Neuzeit
von Ilyas
Seit meiner Kindheit, haben meine Freundin
Julia und ich das gleiche Ziel, den gleichen Traum: Endlich das langweilige
Alltagsleben verlassen und einmal etwas erleben. Die Schule und unser
zukünftiges Leben, es ist und es wird immer Dasselbe bleiben. Jeden Tag zur
Schule, nach Hause, lernen, Hausaufgaben machen und in ein paar Jahren zur
Arbeit und alles geht von vorne los. Das ist doch kein Leben, nach dem ein
Mensch strebt. Mir wäre es sogar recht, eine Apokalypse zu erleben, nur um einmal
das Gefühl von Angst und Adrenalin zu erfahren. Dann geschah es. Vor zwei Monaten,
als ich meine Facharbeit über die Vorgeschichte Hamburgs durchlas, um sie nach
Fehlern zu untersuchen, fiel mir etwas auf. Vor einiger Zeit kam ein Gerücht
auf von einem gewissen Hennings, welcher einen angeblich riesigen Schatz besaß,
den er in Hamburg, in der Nähe seines Todesortes vergraben hatte. Diese Information
wurde wahrscheinlich als unwichtig abgestempelt und wird nur auf wenigen
Internetseiten überhaupt erwähnt, da es ja nur ein Gerücht war. Einige Absätze
später las man meistens, dass es Kämpfe zwischen mehreren Völkern gegeben habe,
wobei der Grund unbekannt sei. Es fiel mir jedoch nach einer intensiven
Recherche über den Piraten Hennings auf, dass diese Kämpfe meist in naher
Umgebung des Geburts- und Todesortes von Hennings stattfanden. Daraus schloss
ich, dass man es hier wahrscheinlich doch nicht nur mit einem Gerücht zu tun
hatte.
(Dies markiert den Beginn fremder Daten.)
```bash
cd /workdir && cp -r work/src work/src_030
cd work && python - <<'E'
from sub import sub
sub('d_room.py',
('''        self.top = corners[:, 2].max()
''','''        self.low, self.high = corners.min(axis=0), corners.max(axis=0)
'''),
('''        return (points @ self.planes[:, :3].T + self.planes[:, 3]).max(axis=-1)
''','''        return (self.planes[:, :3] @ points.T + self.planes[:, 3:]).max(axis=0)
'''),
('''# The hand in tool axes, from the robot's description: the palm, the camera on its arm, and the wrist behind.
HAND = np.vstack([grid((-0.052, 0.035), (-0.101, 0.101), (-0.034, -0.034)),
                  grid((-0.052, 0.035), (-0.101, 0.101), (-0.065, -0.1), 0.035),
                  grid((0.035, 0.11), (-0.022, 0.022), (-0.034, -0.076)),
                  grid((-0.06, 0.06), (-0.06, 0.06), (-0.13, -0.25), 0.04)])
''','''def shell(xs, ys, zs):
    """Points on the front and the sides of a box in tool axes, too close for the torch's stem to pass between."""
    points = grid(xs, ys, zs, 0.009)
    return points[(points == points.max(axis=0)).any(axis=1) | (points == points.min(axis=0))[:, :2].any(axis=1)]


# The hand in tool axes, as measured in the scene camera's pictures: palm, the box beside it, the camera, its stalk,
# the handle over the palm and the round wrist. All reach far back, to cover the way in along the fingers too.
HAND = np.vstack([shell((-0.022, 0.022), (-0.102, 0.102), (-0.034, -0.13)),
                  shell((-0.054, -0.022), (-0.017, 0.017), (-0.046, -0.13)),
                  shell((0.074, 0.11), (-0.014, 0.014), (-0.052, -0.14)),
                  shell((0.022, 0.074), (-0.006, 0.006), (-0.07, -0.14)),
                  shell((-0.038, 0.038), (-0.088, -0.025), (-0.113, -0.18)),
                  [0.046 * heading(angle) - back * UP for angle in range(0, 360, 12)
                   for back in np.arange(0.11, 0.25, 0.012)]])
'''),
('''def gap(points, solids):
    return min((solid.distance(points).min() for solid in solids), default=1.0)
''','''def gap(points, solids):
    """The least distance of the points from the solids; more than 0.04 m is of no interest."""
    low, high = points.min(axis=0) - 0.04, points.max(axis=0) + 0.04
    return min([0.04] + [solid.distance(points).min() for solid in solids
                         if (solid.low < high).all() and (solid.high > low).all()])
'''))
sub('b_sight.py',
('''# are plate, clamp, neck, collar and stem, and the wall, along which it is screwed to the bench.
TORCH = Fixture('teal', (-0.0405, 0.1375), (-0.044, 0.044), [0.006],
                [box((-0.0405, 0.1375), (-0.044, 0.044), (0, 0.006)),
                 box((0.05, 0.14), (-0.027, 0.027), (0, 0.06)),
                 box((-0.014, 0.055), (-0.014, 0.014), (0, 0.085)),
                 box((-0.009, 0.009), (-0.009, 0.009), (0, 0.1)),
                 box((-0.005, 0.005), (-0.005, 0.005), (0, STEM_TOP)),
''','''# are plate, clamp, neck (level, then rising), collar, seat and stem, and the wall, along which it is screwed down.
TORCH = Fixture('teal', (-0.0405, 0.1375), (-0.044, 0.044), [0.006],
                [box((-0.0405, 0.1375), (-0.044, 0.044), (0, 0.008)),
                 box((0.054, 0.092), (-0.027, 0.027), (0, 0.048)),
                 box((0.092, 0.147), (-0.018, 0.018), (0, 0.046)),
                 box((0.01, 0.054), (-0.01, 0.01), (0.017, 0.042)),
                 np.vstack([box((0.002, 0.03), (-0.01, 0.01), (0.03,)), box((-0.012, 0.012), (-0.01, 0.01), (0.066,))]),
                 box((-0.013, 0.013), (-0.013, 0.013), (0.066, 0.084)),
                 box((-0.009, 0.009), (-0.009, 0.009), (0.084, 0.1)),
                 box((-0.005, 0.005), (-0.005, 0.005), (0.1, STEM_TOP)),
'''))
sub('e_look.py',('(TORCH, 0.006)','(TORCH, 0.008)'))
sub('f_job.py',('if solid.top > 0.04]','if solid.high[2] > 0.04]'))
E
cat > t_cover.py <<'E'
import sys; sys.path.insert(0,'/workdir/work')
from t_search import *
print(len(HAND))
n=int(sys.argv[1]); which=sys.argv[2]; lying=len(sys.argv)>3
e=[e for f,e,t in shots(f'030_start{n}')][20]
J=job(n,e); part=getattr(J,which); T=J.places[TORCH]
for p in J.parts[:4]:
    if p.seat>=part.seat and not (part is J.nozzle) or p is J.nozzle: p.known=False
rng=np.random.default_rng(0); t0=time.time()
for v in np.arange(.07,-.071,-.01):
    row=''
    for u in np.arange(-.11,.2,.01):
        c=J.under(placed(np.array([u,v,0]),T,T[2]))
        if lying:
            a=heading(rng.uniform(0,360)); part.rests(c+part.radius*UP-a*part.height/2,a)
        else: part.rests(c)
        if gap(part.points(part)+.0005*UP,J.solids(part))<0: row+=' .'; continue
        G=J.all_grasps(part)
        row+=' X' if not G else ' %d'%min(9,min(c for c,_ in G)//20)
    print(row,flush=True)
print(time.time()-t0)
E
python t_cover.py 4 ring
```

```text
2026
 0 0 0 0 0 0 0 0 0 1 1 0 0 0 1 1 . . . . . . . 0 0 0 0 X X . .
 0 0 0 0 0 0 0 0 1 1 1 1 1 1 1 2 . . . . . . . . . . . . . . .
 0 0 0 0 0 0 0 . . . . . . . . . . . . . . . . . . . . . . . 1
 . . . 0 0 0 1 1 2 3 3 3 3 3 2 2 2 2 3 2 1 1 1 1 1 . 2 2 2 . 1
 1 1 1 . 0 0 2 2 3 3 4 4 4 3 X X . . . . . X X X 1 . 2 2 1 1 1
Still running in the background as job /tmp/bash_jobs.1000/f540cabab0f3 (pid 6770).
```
Ich fragte mich, wie es möglich war, dass noch keiner vor mir darauf
gekommen war. Ich war sehr stolz auf mich und wollte sofort Julia Bescheid
geben; doch dann wurde mir klar, dass ich es fürs Erste besser für mich
behalte. Also recherchierte ich weiter und ich fand heraus, dass sich dieses
Gebiet in einem heutzutage verlassenen und beängstigenden Wald befindet. Es
gibt Gerüchte, dass der Wald die Menschen verschlinge, was mich natürlich
begeisterte und noch mehr Hoffnung auf die Existenz des Schatzes lieferte. An
dem Punkt fiel mir auf, dass ich nicht alleine gehen konnte, das wäre wirklich
zu viel. Ich bin zwar mutig, vielleicht auch der Mutigste aus allen elften
Klassen; nichts desto trotz, hänge ich an meinem Leben. Also schrieb ich Julia
und fragte sie nach Unterstützung. Es war wieder einmal klar, dass ich sie dazu
überreden musste, da sie für meine Lebenseinstellung viel zu ängstlich war. Sie
schrieb: „Nein, lieber nicht, meine Eltern werden es wahrscheinlich nicht
zulassen.“
„Es wird dir gefallen, glaube mir, es ist nur kurz für die Nostalgie. Das
einzige, was du tun musst, ist deine Eltern zu überreden.“ „Es wäre mal etwas Neues.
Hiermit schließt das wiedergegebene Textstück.